NAV (Net Asset Value) is the per-unit value of a mutual fund. It tells you how much one unit of a mutual fund is worth on a given day.
NAV = (Total Assets – Total Liabilities) / Number of Units Outstanding
In simple words, it’s like checking the price tag of a product — except here, you’re checking the price of one mutual fund unit.
How Is NAV Calculated?
Fund houses calculate NAV at the end of each business day, after markets close.
Let’s say a mutual fund has:
- Total assets worth ₹100 crore
- Liabilities worth ₹5 crore
- 10 crore units issued
Then:
NAV = (100 – 5) / 10 = ₹9.5
This means each unit of the fund is worth ₹9.5 for that day.
Why NAV Matters (and Why It Doesn’t)
While NAV tells you the price of a unit, it doesn’t indicate whether a fund is expensive or cheap. A fund with a ₹10 NAV is not necessarily better (or worse) than a fund with a ₹100 NAV.

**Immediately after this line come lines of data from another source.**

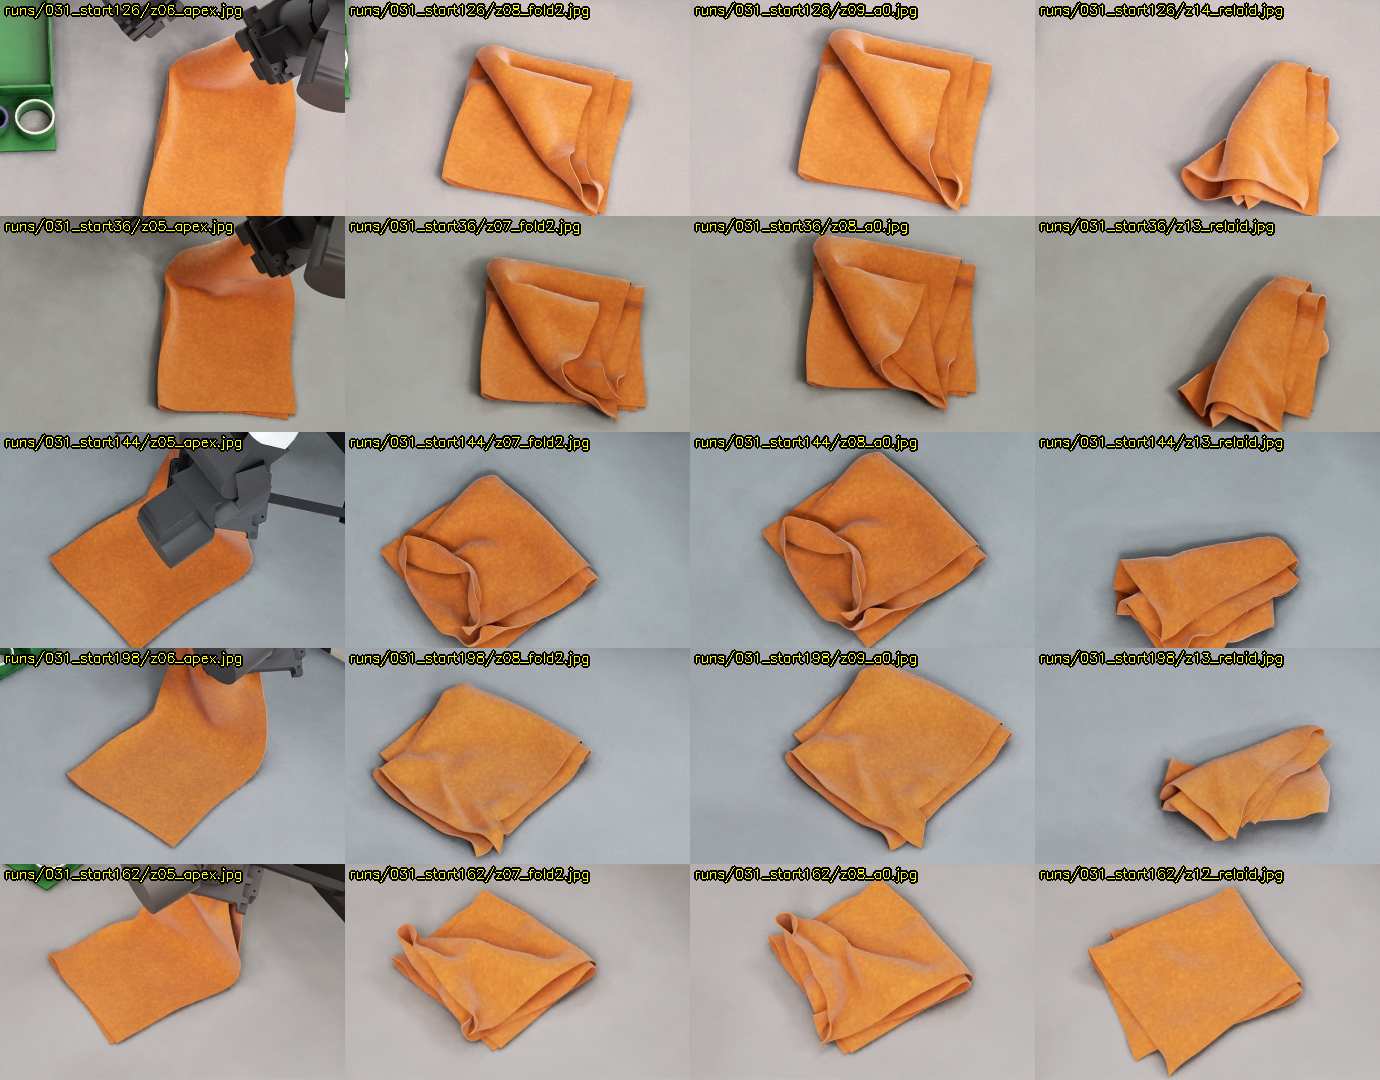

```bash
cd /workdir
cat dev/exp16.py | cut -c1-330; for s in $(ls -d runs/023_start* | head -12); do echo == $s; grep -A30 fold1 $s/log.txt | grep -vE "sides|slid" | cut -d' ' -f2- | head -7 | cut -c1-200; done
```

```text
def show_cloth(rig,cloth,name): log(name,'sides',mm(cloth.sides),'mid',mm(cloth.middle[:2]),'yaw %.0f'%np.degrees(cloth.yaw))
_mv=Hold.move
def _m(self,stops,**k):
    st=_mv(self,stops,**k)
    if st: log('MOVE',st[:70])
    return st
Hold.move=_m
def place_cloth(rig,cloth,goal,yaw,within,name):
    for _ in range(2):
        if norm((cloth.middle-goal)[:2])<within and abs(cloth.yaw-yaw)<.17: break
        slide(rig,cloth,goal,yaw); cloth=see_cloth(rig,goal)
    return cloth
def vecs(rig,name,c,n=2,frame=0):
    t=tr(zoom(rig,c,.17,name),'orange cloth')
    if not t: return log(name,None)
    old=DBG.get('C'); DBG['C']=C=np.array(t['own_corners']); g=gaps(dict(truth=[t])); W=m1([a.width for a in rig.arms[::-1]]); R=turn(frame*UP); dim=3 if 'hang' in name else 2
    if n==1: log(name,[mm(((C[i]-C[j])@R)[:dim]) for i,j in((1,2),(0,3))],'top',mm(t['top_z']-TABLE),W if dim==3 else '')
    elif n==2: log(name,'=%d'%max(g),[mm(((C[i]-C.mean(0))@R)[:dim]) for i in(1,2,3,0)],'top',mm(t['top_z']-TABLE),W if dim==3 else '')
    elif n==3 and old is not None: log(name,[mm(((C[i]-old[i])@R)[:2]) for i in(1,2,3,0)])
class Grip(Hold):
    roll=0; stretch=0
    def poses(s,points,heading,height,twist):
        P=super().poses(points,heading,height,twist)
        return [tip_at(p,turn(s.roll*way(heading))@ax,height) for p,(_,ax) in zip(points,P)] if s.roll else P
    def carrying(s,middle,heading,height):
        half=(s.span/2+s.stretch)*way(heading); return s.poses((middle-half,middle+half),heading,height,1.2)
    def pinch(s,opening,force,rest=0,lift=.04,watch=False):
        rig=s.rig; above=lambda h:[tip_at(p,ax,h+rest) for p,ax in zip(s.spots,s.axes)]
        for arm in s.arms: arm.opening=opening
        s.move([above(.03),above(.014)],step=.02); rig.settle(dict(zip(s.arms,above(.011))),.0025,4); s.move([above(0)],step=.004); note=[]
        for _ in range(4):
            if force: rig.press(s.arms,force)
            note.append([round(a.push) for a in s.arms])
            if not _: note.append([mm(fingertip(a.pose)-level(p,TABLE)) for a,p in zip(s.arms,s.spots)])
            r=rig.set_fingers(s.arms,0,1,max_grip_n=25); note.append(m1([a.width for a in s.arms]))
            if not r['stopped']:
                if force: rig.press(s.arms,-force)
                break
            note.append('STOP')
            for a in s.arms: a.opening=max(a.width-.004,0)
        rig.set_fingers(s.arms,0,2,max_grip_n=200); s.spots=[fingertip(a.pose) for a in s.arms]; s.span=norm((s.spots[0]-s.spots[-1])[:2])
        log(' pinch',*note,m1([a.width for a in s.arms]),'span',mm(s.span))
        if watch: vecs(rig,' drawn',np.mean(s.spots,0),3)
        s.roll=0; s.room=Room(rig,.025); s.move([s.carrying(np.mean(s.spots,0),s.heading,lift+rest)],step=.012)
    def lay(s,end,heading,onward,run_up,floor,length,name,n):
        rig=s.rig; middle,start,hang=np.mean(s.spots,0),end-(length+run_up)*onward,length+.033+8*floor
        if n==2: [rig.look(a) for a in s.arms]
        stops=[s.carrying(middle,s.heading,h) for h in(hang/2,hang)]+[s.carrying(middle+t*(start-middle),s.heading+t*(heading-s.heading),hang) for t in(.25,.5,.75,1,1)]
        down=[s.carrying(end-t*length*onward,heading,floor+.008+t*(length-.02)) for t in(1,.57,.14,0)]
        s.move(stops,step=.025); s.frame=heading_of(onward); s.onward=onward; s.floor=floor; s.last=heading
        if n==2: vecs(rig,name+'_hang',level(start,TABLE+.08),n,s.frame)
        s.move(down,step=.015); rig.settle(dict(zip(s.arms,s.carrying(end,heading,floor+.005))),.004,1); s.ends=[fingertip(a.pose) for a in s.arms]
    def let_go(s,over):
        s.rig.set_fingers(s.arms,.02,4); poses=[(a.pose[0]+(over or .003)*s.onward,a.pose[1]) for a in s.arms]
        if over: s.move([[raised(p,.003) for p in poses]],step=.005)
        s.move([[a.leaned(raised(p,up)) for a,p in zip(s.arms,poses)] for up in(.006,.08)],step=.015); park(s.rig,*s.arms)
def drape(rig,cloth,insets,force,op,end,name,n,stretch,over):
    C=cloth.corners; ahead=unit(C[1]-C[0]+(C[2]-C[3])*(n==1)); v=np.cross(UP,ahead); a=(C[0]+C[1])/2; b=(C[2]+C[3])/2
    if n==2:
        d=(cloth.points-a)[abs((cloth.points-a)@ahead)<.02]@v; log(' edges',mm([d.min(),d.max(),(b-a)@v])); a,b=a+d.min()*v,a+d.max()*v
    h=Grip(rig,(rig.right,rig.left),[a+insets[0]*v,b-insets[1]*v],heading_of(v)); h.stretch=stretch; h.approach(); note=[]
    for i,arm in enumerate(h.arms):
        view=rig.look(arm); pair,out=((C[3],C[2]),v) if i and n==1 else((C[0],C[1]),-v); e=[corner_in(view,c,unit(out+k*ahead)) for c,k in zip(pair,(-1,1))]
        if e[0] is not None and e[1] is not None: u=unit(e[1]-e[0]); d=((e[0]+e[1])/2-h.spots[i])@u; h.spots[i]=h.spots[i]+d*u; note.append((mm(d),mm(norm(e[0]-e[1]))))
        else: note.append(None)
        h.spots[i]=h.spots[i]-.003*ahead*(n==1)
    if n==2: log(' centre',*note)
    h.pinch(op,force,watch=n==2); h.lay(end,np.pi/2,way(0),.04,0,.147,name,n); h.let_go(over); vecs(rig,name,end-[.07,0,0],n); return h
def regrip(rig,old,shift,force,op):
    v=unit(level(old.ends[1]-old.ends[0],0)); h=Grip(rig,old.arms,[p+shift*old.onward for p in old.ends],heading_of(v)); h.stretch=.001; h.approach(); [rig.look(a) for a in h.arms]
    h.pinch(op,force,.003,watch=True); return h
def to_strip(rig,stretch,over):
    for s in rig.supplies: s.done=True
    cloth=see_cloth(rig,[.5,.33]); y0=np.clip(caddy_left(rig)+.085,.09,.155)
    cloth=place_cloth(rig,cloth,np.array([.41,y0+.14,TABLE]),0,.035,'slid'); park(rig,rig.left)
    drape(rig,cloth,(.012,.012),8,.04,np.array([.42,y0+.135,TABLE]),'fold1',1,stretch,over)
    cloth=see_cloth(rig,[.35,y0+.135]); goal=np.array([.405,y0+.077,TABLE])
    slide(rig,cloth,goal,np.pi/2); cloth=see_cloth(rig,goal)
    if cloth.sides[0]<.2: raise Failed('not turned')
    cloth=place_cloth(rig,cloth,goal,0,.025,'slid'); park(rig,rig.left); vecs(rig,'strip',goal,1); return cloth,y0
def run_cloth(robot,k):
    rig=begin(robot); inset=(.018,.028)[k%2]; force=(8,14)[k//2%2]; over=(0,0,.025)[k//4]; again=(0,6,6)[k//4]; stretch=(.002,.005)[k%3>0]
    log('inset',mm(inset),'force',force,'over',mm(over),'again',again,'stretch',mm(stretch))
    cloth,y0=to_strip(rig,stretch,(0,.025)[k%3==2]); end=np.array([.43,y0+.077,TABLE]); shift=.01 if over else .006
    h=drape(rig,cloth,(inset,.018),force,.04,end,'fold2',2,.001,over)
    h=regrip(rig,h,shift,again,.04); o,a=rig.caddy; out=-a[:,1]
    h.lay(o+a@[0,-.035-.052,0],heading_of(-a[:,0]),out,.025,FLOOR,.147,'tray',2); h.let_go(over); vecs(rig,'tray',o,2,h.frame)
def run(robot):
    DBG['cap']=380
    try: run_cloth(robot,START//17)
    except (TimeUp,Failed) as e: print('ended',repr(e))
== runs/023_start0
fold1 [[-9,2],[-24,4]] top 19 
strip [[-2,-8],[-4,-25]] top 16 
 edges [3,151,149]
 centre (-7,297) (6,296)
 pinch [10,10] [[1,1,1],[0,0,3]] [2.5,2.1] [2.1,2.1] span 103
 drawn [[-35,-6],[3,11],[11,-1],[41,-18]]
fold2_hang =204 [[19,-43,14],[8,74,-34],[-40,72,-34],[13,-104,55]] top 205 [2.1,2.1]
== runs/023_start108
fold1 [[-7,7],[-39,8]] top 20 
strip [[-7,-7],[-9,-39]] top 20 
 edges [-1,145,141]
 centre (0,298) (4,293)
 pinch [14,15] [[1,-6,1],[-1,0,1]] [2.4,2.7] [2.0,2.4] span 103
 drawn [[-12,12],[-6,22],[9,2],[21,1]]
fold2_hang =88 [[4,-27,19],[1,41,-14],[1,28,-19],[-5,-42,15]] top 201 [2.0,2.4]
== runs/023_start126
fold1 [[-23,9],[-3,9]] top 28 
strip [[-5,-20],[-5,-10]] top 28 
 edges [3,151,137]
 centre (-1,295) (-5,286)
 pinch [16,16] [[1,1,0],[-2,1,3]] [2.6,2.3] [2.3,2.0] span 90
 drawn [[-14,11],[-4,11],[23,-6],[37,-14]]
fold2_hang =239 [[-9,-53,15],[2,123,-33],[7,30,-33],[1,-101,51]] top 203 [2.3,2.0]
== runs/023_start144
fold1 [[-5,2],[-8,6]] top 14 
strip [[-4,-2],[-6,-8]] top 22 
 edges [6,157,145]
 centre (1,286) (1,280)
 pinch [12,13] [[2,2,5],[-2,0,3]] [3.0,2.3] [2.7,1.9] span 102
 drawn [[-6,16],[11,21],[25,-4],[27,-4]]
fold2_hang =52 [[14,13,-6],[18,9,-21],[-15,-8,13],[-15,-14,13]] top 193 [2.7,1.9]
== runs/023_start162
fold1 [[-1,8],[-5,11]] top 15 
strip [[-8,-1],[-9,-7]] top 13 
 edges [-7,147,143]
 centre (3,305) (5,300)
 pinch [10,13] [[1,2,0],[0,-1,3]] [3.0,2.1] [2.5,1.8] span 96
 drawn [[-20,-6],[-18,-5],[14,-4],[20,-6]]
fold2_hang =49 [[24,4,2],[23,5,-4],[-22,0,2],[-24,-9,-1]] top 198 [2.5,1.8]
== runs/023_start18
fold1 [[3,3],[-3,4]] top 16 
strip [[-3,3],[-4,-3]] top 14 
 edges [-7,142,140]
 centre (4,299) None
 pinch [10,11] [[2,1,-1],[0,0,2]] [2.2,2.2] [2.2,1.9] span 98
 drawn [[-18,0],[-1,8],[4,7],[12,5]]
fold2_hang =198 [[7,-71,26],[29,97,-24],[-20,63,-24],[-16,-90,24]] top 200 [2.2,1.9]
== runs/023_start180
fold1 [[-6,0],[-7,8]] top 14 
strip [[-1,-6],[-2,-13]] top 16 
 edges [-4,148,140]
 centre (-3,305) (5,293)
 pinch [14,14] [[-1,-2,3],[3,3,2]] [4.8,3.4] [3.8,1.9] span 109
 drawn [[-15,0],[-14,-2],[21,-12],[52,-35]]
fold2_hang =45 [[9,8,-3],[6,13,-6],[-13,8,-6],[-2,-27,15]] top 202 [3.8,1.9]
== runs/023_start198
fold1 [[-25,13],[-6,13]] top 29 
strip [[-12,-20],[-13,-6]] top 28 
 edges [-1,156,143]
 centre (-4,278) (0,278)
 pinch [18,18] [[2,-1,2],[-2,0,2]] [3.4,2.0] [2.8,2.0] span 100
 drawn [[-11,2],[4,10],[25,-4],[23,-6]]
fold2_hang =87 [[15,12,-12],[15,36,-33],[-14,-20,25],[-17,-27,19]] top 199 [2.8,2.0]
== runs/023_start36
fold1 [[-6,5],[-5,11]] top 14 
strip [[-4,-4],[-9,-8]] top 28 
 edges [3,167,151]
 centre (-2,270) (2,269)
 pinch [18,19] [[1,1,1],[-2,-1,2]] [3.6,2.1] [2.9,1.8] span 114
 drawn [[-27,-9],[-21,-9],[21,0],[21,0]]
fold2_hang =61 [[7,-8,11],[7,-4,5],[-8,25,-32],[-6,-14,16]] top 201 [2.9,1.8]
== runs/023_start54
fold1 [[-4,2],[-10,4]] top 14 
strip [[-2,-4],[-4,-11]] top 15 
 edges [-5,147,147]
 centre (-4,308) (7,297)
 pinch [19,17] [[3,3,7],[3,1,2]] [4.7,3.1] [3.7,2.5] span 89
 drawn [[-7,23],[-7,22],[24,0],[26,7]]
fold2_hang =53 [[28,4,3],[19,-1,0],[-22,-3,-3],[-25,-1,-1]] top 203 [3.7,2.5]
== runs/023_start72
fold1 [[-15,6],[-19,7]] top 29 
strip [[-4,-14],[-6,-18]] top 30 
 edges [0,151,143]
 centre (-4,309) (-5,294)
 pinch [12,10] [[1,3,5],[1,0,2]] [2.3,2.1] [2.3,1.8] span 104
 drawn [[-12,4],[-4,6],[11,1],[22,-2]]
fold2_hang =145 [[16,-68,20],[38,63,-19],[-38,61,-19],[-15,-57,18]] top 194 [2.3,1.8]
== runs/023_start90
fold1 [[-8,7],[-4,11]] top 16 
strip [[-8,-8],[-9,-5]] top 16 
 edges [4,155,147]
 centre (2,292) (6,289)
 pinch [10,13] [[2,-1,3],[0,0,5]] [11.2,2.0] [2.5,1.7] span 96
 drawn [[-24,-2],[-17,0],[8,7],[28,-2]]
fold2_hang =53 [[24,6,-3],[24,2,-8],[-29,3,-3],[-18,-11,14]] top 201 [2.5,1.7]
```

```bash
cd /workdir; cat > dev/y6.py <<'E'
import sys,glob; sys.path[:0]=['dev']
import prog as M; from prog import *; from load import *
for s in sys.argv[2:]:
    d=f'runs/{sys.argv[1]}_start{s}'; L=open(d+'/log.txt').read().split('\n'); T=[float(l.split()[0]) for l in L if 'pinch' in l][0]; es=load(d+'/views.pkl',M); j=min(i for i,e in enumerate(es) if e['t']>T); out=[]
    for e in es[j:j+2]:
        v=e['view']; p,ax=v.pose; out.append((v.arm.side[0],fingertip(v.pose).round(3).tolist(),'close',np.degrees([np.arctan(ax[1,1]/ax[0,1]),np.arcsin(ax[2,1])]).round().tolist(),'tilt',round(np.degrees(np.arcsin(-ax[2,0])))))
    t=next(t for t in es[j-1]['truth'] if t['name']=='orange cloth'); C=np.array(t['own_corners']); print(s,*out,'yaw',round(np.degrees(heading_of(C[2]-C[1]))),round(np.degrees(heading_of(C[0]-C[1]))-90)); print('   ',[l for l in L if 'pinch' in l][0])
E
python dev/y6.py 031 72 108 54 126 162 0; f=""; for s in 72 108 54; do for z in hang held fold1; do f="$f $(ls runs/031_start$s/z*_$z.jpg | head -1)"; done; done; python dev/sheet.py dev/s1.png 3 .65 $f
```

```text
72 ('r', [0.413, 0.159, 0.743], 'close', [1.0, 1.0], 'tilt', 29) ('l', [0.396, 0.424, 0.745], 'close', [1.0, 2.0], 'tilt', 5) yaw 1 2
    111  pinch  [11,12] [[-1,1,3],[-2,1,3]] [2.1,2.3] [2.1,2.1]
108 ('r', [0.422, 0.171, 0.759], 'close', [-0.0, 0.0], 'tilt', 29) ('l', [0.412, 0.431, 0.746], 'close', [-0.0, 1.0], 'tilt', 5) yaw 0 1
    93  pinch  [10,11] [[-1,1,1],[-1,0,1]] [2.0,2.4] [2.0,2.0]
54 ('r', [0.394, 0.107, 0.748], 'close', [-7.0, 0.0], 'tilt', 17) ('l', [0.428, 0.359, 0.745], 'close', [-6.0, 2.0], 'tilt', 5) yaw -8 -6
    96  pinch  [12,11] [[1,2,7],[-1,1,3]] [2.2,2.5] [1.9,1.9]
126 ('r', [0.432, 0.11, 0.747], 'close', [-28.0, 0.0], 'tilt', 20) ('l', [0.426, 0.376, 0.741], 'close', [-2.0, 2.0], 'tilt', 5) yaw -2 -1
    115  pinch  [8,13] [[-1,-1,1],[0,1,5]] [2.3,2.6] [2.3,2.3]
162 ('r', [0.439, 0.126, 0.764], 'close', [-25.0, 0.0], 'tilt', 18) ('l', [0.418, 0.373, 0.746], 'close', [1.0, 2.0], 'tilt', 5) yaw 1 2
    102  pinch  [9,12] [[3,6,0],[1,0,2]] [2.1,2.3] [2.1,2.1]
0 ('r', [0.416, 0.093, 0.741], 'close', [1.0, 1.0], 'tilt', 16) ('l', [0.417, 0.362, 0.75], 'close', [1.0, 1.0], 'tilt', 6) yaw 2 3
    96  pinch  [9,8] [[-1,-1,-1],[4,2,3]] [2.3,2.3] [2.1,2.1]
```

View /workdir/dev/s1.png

Why? Because mutual fund returns depend on percentage growth, not the starting NAV.
Example:
- Fund A NAV: ₹10 → ₹11 (10% return)
- Fund B NAV: ₹100 → ₹110 (10% return)
Both gave 10% returns, regardless of the starting NAV.
📊 What Should You Look at Instead?
While NAV is important for operational purposes (like purchase/redemption), investors should focus more on:
- Fund Performance History
- Expense Ratio
- Portfolio Quality
- Risk Level
- Fund Manager Track Record
Common Myths About NAV

Conclusion: Know NAV, But Don’t Chase It
Knowing a mutual fund’s NAV is important — it tells you how much you’re paying per unit. But chasing low NAV funds won’t guarantee better returns. Focus on long-term performance, fund strategy, and expert guidance instead.